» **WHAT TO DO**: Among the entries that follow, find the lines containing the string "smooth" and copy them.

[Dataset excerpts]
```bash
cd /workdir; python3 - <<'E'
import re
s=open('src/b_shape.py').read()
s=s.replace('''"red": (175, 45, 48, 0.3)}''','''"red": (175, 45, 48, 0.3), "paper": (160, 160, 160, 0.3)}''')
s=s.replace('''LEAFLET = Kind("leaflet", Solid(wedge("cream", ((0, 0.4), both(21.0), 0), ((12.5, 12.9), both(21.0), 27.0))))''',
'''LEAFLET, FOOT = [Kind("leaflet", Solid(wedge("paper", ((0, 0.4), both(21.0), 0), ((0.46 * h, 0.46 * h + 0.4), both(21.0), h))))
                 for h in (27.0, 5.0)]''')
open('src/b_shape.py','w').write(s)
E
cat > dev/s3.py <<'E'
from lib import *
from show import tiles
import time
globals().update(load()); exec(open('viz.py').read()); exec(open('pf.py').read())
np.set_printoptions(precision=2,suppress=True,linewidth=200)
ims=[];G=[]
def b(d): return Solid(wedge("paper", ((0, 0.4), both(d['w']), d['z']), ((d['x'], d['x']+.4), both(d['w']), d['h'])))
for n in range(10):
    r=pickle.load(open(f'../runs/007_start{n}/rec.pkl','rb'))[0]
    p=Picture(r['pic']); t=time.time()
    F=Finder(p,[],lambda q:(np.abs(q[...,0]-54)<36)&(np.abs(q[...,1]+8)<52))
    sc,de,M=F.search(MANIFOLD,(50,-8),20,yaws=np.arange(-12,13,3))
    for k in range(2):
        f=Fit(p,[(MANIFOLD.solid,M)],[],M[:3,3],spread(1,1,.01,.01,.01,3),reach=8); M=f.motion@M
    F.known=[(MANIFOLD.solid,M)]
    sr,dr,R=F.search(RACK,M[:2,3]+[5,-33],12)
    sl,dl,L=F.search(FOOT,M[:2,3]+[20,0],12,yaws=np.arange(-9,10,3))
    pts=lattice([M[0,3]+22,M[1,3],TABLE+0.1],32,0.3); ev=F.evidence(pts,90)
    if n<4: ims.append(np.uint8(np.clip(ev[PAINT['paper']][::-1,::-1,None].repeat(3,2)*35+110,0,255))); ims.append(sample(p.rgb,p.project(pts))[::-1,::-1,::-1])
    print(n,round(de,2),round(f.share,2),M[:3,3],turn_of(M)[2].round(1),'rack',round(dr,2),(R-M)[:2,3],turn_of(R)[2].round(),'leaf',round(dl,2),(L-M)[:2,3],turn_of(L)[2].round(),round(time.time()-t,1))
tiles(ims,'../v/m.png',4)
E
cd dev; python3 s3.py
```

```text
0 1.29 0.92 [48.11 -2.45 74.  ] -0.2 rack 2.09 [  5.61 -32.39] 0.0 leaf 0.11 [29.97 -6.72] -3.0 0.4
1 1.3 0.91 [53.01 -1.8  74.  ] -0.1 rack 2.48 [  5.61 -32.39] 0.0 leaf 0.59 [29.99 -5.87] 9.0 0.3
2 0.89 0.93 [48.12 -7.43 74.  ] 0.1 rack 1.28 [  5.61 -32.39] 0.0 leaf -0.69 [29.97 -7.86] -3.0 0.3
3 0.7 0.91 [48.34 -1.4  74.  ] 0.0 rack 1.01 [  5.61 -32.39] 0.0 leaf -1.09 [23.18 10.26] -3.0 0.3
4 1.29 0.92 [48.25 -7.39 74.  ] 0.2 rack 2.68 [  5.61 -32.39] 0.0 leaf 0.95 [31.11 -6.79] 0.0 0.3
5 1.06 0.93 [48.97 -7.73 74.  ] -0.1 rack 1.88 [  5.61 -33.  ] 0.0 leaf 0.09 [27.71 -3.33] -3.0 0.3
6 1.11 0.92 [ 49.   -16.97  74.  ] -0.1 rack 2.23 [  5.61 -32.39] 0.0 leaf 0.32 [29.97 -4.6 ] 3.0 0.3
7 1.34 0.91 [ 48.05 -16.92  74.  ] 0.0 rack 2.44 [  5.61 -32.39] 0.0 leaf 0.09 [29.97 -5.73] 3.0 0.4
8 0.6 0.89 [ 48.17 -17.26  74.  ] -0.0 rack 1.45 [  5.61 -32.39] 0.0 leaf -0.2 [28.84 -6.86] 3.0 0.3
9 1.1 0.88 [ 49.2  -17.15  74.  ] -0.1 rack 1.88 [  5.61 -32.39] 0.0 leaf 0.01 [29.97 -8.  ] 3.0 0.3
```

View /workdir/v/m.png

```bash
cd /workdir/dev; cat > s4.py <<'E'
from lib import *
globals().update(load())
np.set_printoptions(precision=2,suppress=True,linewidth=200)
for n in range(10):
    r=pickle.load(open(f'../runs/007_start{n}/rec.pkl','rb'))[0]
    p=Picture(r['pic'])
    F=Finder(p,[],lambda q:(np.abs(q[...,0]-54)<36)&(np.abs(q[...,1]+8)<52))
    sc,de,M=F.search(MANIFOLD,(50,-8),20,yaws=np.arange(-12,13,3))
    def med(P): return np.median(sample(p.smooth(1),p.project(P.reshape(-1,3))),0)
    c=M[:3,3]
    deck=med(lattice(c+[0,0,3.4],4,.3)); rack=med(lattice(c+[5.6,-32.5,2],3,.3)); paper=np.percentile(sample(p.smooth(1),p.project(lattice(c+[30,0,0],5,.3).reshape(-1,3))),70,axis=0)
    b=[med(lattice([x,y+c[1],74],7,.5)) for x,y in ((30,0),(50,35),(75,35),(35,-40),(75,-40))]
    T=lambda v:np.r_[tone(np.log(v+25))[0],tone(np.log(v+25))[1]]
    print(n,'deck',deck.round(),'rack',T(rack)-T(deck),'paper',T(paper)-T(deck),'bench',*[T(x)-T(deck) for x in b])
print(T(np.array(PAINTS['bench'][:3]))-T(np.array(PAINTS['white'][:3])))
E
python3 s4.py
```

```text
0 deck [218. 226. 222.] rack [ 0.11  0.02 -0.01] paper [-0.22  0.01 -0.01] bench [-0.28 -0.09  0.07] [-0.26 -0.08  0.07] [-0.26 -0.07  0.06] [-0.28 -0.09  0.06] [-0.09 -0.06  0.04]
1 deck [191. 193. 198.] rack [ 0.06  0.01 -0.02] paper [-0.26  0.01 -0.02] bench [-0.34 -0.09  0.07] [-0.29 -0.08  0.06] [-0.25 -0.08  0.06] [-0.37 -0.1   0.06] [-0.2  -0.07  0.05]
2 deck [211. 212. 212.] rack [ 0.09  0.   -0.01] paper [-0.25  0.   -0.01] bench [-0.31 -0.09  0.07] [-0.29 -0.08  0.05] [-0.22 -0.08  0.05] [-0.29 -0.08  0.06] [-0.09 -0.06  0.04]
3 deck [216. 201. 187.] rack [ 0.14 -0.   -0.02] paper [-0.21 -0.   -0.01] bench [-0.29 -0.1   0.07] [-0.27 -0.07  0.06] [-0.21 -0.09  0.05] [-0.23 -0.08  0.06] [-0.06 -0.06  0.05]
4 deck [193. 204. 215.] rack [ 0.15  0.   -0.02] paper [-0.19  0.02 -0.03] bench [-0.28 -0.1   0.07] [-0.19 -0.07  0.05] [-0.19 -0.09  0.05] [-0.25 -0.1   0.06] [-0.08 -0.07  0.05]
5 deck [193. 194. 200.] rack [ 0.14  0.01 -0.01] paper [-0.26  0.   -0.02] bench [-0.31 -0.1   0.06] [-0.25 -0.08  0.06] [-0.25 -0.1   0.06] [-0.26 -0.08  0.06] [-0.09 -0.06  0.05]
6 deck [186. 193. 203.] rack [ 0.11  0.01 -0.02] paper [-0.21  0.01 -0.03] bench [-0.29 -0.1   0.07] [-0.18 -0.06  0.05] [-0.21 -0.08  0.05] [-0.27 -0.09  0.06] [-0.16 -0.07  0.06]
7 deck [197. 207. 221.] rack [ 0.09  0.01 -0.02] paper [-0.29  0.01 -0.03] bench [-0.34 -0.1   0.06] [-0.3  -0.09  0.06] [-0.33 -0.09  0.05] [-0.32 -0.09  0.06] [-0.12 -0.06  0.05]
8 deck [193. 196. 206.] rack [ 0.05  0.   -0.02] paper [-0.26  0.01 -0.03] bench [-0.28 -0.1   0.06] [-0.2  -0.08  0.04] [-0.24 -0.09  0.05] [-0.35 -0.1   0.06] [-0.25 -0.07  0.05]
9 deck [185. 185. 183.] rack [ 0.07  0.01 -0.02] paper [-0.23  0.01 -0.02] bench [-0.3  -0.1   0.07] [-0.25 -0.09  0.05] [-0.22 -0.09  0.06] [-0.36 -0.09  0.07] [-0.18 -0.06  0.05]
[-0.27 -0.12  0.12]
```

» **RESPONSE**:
    def med(P): return np.median(sample(p.smooth(1),p.project(P.reshape(-1,3))),0)
    deck=med(lattice(c+[0,0,3.4],4,.3)); rack=med(lattice(c+[5.6,-32.5,2],3,.3)); paper=np.percentile(sample(p.smooth(1),p.project(lattice(c+[30,0,0],5,.3).reshape(-1,3))),70,axis=0)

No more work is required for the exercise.